Bones designed a circular table, so that, if any of the workmen forgot to fix a bar or a nut or a wheel, the error could be rectified when the car came round again. The Plover car should be a household word. Its factories should spread over North London, and every year there should be a dinner with Bones in the chair, and a beautiful secretary on his right, and Bones should make speeches announcing the amount of the profits which were to be distributed to his thousands of hands in the shape of bonuses.

Hamilton came promptly at ten o'clock, and he came violently. He flew into the office and banged a paper down on Bones's desk with the enthusiasm of one who had become the sudden possessor of money which he had not earned.

"Dear old thing, dear old thing," said Bones testily, "remember dear old Dicky Orum—preserve the decencies, dear old Ham. You're not in the Wild West now, my cheery boy."

"Bones," shouted Hamilton, "you're my mascot! Do you know what has happened?"

"Lower your voice, lower your voice, dear old friend," protested Bones.
"My typewriter mustn't think I am quarrelling."

"He came last night," said Hamilton, "just as I was going to bed, and knocked me up." He was almost incoherent in his joy. "He offered me three thousand five hundred pounds for my shares, and I took it like a shot."

Bones gaped at him.

"Offered you three thousand five hundred?" he gasped. "Good heavens!
You don't mean to say——"

Consider the tragedy of that moment.

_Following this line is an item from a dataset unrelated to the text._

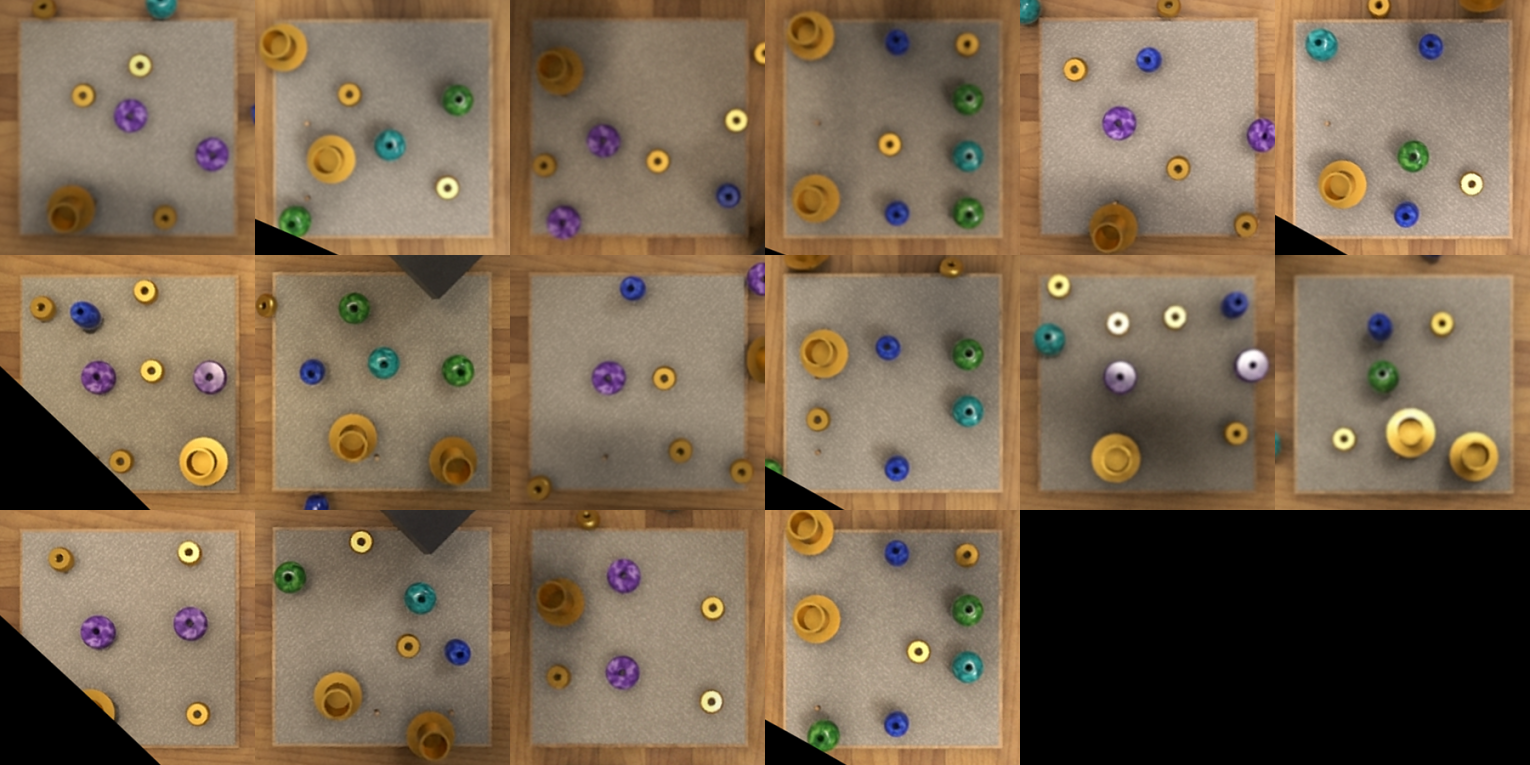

Here was Bones, full of great schemes for establishing a car upon the world's markets, who had in his head planned extensive works, who saw in his mind's eye vistas of long, white-covered festive boards, and heard the roar of cheering which greeted him when he rose to propose continued prosperity to the firm. Consider also that his cheque was on the table before him, already made out and signed. He was at that moment awaiting the arrival of Mr. Soames.

And then to this picture, tangible or fanciful, add Mr. Charles O. Soames himself, ushered through the door of the outer office and standing as though stricken to stone at the sight of Bones and Hamilton in consultation.

"Good morning," said Bones.

Mr. Soames uttered a strangled cry and strode to the centre of the room, his face working.

"So it was a ramp, was it?" he said. "A swindle, eh? You put this up to get your pal out of the cart?"

"My dear old——" began Bones in a shocked voice.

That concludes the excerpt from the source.